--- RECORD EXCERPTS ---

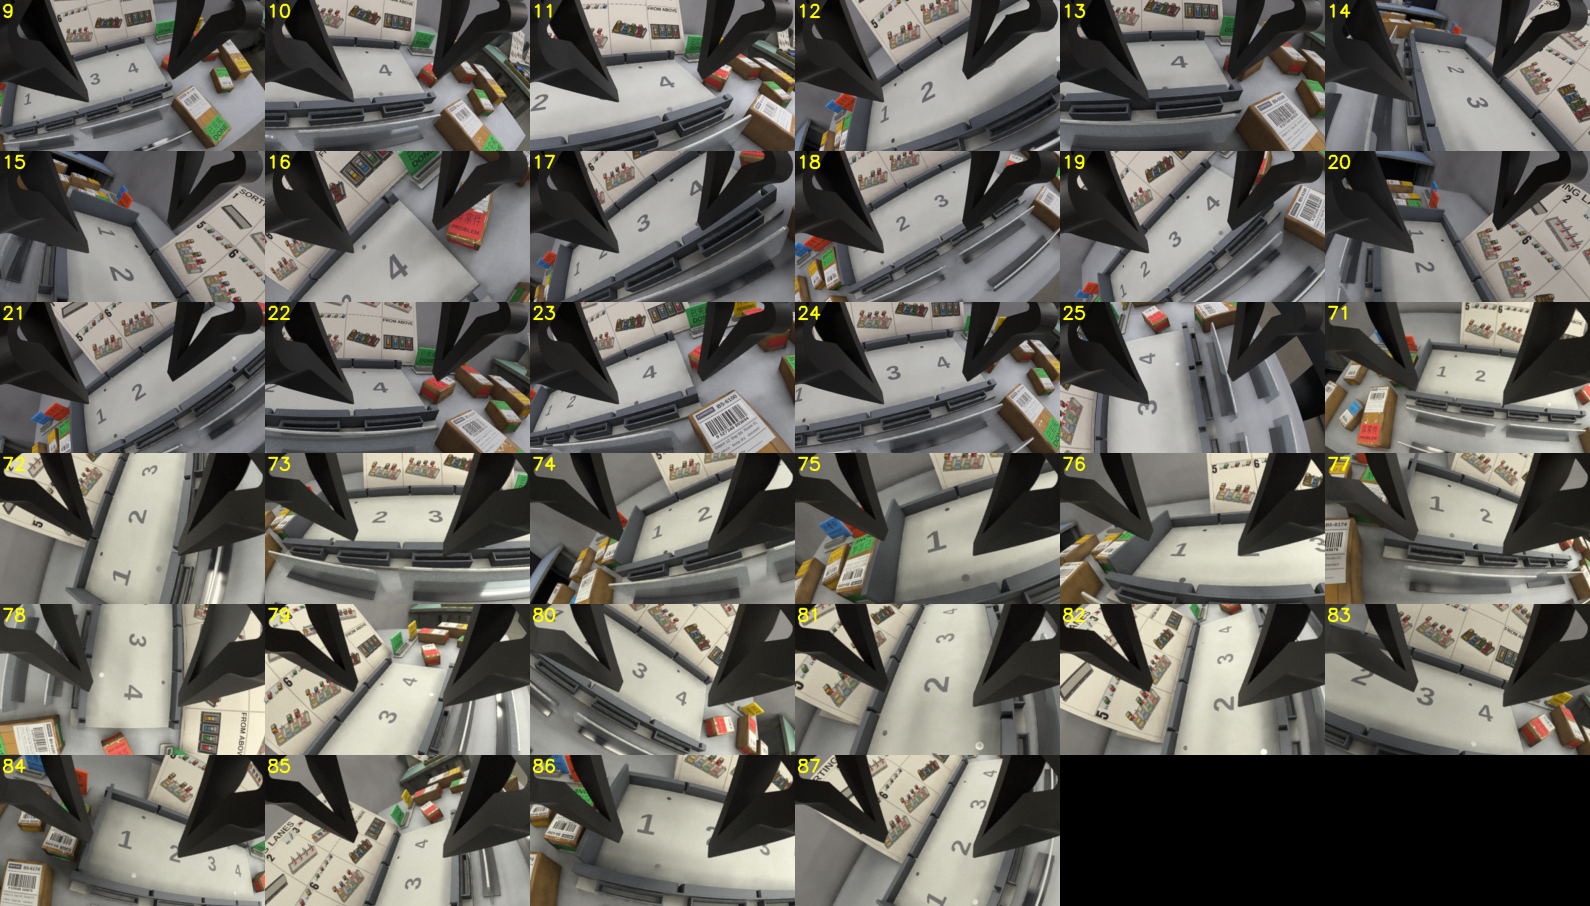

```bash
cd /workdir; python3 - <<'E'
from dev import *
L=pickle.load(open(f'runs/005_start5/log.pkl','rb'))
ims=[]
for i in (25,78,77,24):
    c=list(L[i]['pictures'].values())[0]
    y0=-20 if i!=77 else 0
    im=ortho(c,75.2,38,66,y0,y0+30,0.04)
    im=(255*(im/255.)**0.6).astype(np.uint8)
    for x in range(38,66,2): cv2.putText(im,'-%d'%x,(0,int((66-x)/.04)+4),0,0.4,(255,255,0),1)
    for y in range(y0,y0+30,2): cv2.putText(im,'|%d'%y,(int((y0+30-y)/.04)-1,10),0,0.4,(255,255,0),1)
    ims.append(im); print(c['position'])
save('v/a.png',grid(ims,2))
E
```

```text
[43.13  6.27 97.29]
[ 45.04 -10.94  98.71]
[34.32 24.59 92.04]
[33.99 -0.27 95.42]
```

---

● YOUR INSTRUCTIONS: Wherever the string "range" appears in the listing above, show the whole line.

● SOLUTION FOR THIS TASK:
    for x in range(38,66,2): cv2.putText(im,'-%d'%x,(0,int((66-x)/.04)+4),0,0.4,(255,255,0),1)
    for y in range(y0,y0+30,2): cv2.putText(im,'|%d'%y,(int((y0+30-y)/.04)-1,10),0,0.4,(255,255,0),1)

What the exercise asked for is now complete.